Case Presentation: A 50-year-old man with hypothyroidism and dyslipidemia presented with one week of bilateral upper abdominal pain; subjective fevers; chills; sweats; and anorexia. His abdominal pain was constant, aching, relieved with lying supine, and unaffected by eating. He denied nausea, vomiting, early satiety, weight change, or change in bowel habits or stool characteristics. He further denied chest pain, dyspnea, cough, dysuria, hematuria, or change in urine output.
He had low-grade elevated temperature. Vital signs were otherwise normal. Tenderness and firmness of the epigastrium and left upper abdominal quadrant were noted. There was no palpable mass.
Leukocytosis was noted. Basic metabolic profile, hepatic chemistries, lipase, lactate, and urinalysis were all normal.
Computed tomographic scan of the abdomen and pelvis showed an 8.0 x 9.0 x 9.6 cm, heterogeneous, left-sided abdominal mass, inseparable from adjacent loops of small bowel, with irregular peripheral enhancement and evidence of central necrosis. There was no bowel obstruction. Based on the imaging findings, the interpreting radiologist raised concern for malignancy.

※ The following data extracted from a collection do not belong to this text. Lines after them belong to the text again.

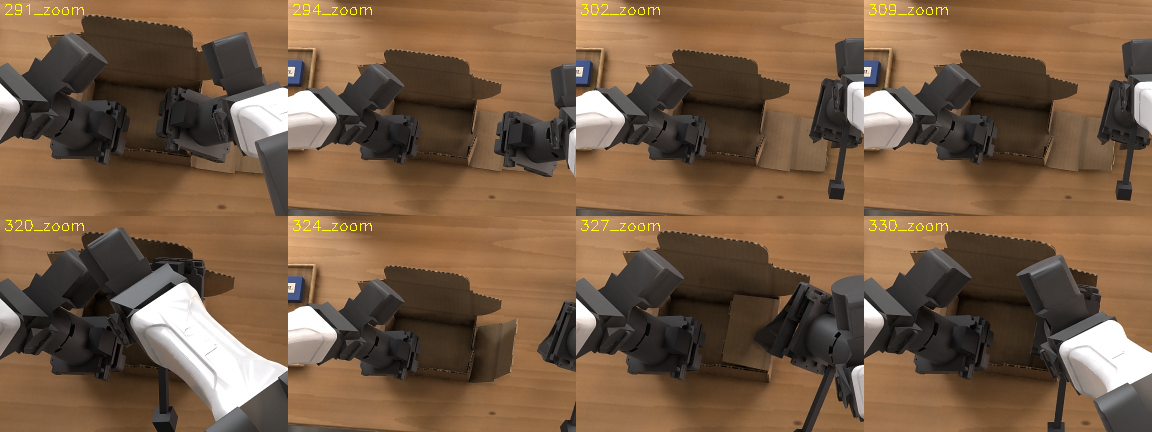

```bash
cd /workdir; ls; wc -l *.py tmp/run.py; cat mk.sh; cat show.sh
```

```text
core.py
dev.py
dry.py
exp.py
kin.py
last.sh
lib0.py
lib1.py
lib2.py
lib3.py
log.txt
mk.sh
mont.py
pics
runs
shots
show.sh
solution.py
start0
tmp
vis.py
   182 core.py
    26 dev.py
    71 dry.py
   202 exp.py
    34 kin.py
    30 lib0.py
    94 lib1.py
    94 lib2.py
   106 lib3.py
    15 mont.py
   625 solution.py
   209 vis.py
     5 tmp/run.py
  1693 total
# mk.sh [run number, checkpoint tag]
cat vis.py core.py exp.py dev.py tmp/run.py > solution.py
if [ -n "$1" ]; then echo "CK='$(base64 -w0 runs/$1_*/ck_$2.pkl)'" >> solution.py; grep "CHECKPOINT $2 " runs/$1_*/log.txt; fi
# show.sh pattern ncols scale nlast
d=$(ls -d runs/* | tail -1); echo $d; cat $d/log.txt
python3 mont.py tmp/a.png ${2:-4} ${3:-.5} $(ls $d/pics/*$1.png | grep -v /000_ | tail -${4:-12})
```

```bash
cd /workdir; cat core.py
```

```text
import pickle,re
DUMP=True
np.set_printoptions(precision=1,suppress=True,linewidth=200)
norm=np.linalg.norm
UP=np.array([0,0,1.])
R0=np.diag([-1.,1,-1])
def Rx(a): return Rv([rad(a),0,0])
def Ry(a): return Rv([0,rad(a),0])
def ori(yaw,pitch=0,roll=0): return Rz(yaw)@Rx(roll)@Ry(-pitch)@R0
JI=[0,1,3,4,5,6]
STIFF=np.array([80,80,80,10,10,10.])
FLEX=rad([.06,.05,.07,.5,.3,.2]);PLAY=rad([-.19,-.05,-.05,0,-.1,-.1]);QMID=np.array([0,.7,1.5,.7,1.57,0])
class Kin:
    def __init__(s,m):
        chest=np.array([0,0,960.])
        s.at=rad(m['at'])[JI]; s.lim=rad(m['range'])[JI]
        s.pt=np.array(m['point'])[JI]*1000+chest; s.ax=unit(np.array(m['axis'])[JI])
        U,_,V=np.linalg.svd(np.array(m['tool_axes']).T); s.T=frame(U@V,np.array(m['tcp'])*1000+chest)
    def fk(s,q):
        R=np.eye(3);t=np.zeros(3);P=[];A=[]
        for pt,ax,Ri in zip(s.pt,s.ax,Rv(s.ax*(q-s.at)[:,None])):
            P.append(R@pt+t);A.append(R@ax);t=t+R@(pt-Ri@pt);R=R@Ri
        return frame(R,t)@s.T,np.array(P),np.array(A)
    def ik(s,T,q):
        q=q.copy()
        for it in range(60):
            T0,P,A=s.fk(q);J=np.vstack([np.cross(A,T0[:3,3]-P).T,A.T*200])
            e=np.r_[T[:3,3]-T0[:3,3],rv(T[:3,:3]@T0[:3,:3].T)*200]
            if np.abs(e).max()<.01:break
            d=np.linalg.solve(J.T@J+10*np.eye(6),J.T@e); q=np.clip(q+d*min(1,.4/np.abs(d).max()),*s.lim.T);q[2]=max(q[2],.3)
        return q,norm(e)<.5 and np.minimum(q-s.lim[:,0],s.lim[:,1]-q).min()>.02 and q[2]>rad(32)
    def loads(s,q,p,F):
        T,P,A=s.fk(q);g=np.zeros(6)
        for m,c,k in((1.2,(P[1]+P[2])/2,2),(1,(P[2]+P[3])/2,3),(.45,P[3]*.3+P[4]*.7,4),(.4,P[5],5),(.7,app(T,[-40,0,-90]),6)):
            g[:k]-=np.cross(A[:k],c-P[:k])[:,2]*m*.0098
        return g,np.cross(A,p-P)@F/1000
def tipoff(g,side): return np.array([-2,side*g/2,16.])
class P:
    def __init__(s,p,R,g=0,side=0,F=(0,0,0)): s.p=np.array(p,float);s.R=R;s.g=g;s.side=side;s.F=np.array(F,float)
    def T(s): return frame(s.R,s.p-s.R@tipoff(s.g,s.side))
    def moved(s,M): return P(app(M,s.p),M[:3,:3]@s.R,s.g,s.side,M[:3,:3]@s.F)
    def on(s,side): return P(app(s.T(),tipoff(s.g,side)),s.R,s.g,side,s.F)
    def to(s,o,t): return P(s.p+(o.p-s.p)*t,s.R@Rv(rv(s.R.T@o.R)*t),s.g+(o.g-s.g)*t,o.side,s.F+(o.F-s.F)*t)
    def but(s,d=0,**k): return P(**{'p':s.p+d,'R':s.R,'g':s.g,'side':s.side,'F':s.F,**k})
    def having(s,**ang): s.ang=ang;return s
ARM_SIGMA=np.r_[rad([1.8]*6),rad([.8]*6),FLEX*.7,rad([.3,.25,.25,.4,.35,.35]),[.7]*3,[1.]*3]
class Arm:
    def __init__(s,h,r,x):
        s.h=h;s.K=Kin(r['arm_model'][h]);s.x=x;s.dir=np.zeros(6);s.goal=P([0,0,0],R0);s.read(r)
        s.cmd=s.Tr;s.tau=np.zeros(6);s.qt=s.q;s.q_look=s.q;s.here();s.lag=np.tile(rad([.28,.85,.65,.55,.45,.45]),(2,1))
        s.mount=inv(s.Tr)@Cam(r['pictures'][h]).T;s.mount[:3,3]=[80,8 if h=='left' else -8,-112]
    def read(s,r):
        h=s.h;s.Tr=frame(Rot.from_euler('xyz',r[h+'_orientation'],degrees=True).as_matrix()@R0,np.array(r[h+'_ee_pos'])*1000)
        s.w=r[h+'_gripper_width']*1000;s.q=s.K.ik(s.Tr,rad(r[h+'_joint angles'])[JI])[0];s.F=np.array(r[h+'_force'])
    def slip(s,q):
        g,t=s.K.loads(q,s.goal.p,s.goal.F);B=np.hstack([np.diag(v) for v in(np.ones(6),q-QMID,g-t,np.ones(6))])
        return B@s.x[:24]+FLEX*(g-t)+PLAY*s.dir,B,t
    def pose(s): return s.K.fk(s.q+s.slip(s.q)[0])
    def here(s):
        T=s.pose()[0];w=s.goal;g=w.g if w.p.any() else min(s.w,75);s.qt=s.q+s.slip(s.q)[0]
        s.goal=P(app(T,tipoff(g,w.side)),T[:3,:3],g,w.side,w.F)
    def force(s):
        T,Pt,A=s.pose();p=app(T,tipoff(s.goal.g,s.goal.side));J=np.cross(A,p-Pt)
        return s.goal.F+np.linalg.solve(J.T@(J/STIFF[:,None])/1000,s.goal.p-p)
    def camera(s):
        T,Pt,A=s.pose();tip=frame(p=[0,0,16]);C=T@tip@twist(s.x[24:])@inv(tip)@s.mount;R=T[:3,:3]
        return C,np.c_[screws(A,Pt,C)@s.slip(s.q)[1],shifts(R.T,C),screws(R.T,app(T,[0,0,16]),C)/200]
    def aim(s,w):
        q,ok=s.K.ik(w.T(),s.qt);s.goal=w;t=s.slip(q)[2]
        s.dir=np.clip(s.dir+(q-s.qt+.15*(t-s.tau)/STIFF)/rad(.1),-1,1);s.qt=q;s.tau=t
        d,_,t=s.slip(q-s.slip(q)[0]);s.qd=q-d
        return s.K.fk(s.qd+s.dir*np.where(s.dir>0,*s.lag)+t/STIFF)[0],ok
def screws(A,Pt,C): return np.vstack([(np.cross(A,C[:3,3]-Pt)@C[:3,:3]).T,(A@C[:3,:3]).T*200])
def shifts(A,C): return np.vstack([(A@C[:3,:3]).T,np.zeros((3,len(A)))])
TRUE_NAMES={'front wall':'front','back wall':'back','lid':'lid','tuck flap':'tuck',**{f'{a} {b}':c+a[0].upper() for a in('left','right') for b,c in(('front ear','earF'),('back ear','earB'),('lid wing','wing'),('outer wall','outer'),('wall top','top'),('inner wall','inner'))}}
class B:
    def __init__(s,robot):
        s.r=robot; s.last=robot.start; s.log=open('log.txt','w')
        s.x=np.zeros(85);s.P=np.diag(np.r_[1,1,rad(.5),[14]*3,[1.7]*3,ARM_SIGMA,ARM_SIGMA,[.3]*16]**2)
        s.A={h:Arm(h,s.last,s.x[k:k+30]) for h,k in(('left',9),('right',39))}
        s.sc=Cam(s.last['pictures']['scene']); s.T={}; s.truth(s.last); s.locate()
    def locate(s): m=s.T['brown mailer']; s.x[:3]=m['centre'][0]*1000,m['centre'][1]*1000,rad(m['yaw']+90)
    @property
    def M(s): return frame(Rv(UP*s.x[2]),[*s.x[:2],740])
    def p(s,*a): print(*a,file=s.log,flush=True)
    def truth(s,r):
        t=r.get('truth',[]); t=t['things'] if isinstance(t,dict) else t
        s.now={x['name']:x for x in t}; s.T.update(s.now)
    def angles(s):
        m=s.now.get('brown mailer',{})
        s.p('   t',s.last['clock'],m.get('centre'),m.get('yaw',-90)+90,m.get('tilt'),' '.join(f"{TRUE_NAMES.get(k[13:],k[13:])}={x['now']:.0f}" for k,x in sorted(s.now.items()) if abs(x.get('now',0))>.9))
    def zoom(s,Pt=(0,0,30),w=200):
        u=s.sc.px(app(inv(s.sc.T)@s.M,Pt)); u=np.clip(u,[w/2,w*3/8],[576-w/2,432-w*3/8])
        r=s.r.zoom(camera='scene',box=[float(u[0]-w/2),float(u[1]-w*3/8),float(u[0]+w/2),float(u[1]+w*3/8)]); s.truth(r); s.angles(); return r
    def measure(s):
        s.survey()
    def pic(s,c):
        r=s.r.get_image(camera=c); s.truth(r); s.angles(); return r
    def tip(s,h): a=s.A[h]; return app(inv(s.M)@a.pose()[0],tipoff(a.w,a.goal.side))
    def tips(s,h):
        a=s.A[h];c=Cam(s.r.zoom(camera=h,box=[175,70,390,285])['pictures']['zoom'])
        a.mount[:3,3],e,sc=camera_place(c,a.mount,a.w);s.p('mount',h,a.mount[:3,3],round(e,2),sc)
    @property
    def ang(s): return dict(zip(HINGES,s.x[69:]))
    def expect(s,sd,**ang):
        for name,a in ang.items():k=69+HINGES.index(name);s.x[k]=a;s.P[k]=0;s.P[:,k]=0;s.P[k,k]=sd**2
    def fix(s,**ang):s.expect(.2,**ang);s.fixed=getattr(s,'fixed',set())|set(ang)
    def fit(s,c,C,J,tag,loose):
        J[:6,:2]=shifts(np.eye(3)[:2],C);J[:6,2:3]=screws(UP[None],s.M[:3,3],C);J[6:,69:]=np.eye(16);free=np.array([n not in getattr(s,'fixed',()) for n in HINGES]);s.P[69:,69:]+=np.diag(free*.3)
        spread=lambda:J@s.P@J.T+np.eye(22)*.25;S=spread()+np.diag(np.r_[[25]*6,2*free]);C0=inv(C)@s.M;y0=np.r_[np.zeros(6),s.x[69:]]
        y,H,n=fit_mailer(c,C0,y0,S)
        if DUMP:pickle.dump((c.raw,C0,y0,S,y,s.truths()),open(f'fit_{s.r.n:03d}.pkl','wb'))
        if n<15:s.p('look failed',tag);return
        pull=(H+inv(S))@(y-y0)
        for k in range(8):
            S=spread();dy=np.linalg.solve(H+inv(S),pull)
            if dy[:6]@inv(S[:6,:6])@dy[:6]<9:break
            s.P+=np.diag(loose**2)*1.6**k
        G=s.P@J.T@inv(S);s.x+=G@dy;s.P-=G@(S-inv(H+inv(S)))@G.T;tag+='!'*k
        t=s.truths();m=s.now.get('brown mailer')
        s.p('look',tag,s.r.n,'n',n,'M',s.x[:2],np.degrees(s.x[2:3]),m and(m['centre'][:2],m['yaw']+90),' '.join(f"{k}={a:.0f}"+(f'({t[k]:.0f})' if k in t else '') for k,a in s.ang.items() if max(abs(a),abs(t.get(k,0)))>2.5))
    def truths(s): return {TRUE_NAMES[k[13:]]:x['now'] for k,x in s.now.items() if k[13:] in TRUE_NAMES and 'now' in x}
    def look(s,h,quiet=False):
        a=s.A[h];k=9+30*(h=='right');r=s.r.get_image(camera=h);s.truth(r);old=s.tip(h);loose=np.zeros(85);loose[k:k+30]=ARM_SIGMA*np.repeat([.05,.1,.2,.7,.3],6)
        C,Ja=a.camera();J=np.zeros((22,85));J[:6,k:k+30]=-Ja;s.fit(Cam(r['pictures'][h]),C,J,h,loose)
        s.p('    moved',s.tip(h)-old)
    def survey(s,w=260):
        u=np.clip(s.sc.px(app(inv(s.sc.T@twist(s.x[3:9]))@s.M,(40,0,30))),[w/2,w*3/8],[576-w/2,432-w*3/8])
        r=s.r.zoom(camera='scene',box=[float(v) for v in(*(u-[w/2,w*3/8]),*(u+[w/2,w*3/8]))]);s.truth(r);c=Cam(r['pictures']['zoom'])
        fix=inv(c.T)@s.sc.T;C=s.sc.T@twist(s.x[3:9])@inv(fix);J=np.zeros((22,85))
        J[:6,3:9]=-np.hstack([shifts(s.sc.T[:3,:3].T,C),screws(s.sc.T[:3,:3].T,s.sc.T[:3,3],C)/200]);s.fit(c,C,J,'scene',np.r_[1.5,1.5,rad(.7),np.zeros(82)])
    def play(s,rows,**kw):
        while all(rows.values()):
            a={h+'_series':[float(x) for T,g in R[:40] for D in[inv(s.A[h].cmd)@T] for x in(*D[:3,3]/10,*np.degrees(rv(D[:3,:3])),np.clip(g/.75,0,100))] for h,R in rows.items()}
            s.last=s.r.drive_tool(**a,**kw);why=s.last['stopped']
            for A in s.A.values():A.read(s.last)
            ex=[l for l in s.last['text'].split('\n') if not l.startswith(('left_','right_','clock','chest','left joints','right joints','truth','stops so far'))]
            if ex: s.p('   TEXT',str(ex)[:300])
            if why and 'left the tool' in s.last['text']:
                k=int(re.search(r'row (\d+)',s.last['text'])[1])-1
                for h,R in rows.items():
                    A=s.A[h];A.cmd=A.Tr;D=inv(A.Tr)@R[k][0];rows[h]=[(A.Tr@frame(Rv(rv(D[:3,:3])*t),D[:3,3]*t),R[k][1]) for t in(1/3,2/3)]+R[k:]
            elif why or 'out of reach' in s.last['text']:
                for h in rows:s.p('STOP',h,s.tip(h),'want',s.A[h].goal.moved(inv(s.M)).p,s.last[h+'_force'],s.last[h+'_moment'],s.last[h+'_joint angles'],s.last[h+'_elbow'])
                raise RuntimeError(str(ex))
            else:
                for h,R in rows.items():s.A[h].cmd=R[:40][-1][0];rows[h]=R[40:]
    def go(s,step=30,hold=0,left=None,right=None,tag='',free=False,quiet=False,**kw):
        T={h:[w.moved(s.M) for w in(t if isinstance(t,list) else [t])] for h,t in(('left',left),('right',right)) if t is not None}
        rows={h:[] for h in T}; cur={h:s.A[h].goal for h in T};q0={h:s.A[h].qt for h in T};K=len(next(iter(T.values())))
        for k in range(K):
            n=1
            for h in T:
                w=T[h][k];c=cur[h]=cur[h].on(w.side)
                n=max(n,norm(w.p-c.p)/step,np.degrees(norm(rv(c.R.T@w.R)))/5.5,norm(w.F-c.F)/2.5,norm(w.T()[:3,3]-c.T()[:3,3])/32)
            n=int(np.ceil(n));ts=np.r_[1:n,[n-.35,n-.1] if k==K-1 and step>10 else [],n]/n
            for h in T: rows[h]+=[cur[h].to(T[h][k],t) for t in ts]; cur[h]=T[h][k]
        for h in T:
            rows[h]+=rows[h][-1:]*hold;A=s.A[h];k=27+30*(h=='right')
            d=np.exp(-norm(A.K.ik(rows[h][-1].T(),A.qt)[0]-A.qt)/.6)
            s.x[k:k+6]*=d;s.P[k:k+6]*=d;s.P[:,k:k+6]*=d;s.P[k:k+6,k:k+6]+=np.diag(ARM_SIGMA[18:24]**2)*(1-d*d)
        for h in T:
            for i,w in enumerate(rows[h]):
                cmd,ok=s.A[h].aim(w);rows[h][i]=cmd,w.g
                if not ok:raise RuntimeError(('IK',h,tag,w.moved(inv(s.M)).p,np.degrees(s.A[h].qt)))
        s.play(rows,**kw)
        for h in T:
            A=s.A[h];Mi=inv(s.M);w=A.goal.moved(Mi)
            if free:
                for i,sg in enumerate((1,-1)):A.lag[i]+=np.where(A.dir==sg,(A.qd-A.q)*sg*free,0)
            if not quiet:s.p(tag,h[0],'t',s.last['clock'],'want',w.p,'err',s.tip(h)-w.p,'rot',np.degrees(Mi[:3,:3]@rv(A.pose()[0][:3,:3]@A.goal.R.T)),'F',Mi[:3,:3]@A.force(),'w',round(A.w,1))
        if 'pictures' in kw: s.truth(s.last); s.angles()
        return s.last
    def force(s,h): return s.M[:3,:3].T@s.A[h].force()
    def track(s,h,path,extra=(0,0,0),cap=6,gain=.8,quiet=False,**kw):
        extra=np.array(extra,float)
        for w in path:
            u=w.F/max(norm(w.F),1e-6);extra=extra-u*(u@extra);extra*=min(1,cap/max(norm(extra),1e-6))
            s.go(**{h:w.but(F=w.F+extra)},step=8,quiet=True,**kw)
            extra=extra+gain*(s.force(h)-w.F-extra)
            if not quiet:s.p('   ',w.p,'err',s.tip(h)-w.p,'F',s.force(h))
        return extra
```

Percutaneous biopsy of the abdominal mass was planned. However, fevers persisted, leukocytosis worsened, and repeat imaging showed further enlargement of the mass, with findings suspicious for bowel perforation and abscess. Percutaneous drainage of 650 milliliters of purulent fluid was performed. Culture of this fluid ultimately grew intestinal flora.
The patient subsequently underwent exploratory laparotomy, with resection of the mesenteric mass and adjacent jejunum, and regional lymph node sampling. Pathology showed gross and immunohistochemical evidence of mesenteric fibromatosis and abscess, but no evidence of malignancy.
Discussion: Mesenteric fibromatosis is a sub-category of desmoid tumors, which are benign, slowly-growing, fibroplastic neoplasms with a propensity for local recurrence, even after complete surgical resection, particularly in patients with familial adenomatous polyposis (FAP). Desmoid tumors can develop at virtually any body site, but three main anatomic sites are described: trunk/extremity, abdominal wall, and intra-abdominal (bowel and mesentery). Most arise sporadically, although there are associations with FAP (5-15% of cases) and pregnancy.
Desmoid tumors are rare, accounting for only 0.03% of all neoplasms and < 3% of all soft tissue tumors. Although lacking malignant potential, they are locally infiltrative and cause morbidity through destruction of adjacent vital structures and organs. Treatment is with aggressive surgical resection, as able.
Conclusions: Intra-abdominal malignancy is often discovered by hospitalists in the course of investigating suggestive clinical and imaging findings. However, in this case, a benign mesenteric neoplasm and associated abscess masqueraded as malignancy. The purpose of reporting this case is to describe mesenteric fibromatosis, an unusual etiology of intra-abdominal mass, and to remind hospitalists to be vigilant of the heuristic of premature closure.